Un accident de la circulation a coûté la vie à six enfants et en a blessé gravement dix-sept autres, c’était il y a sept ans. Ce jour-là, le bus scolaire entre en collision avec un train à un passage à niveau dans le petit village de Millas (Pyrénées-Orientales). Sur le banc des accusés, la conductrice a été condamnée à 5 années d’emprisonnement dont 1 an ferme pour homicide et blessures involontaire avec imprudence et décide de faire appel de jugement. La Cour d’assise des Boûches-du-Rhône est alors revenue sur ce drame dont les cicatrices sont loin d’être refermées. Pendant trois semaines (7 au 25 octobre), témoins, victimes et experts se sont déplacés à Aix-en-Provence pour se succéder à la barre afin de livrer leur témoignage devant la Cour. Une présence souhaitée dans l’attente d’une prise de parole de la part de l’accusé.
Dès la première instance, l’enquête avait rapidement pointé la responsabilité de la conductrice du bus, accusée de ne pas avoir respecté la signalisation du passage à niveau. Aujourd’hui, Nadine Oliveira réclame l’acquittement, affirmant qu’aucune erreur humaine n’est en cause : elle soutient toujours que l’accident aurait été provoqué par une défaillance de signalisation, la barrière étant restée fermée. Pour la partie civile, la responsabilité de l’accusée ne fait aucun doute : c’est elle qui aurait provoqué l’accident, la barrière se trouvant relevée. Deux versions opposées s’affrontent donc à la barre pendant trois semaines.
Une animosité au cœur de la commune
La particularité de cette affaire plonge la salle d’audience dans un climat spécifiquement tendu où chacun semble revivre le drame. Cette atmosphère chargée s’explique par le lien étroit entre les habitants de ce village de 4 300 personnes, tous confrontés à cette douleur commune. L’avocate d’une des 123 parties civiles qui s’étaient constituées, Maitre Keita, décrit l’impact singulier de cette affaire dans cette localité où tout le monde se connaissait. « Ce qui complique les choses, c’est que Millas est un petit village. L’animosité entre les victimes est bien présente.
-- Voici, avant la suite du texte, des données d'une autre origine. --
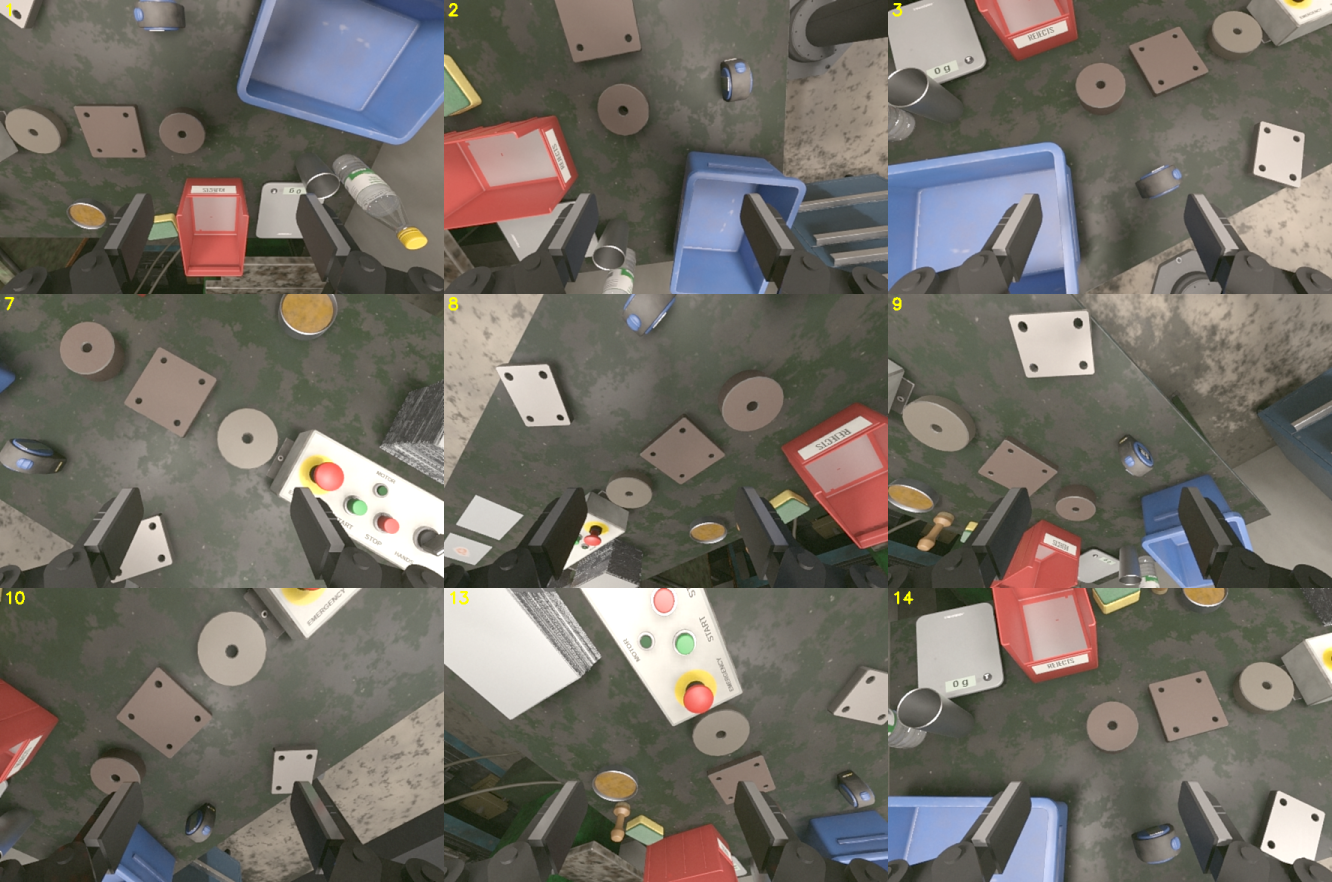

Certains parents, dont les enfants sont décédés, ont parfois eu du mal à comprendre la douleur des autres, minimisant leurs souffrances ». Ce contexte a créé des fractures profondes au sein des familles : tandis que certains pleurent des enfants disparus, d’autres accompagnent des proches blessés par l’accident.
L’accusée a choisi de faire appel pour les charges qui lui incombe. Pour certaines victimes présentes au procès, cette réouverture est perçue comme un véritable « procès de la colère. » Si certains cherchent avant tout à honorer la mémoire des disparus, d’autres, ayant des survivants à leurs côtés, espèrent peut-être davantage de réponses ou de reconnaissance pour les blessures laissées par le drame. Initialement, le soutien à l’accusée se trouvait être quasi inexistant, beaucoup tenant déjà pour acquis sa responsabilité dans l’accident. Toutefois, conformément au principe de présomption d’innocence, la conductrice reste présumée non-coupable tant qu’elle n’a pas été définitivement condamnée, et le doute, s’il subsiste, doit toujours lui profiter.
Des blessures encore ouvertes
Le processus judiciaire joue un rôle crucial dans le cheminement du deuil, mais lorsqu’une décision se fait attendre – près de sept ans après les faits – il devient impossible pour les proches de tourner la page. Alicia Poveda, victime de l’accident, a perdu l’usage de sa jambe lors de la collision. Âgée de 12 ans au moment des faits, elle confie « En réalité, je souhaiterais commencer le deuil de cette histoire pour me reconstruire. Cela ne consiste pas à amnistier les mémoires de ceux que l’on a perdus ce jour-là, mon handicap pourrait difficilement me le faire oublier. Mais envisager des propos d’excuses pour soulager quelques souffrances ». Aujourd’hui, le procès laisse entrevoir que la recherche de la vérité est loin d’être achevée, et que la réconciliation, si elle est possible, reste à construire.
Une peine plus lourde prononcée en appel
Le procès en appel de la conductrice impliquée dans l’accident de car scolaire se poursuit en son absence depuis le troisième jour d’audience. Elle fait face à une réévaluation : le parquet a réclamé un durcissement de la peine, avec deux ans de prison ferme contre un an initialement prononcé en première instance. En plus de l’annulation de l’ensemble de ses permis de conduire, elle se verrait interdite de les repasser pendant cinq ans. Par ailleurs, l’accusée serait frappée d’une interdiction d’exercer toute activité professionnelle dans le secteur des transports. Le verdict, confirmant la culpabilité de la conductrice, ouvre peut-être enfin la voie au véritable travail de deuil pour les familles, qui voient en cette décision une forme de reconnaissance de leur souffrance et de justice rendue.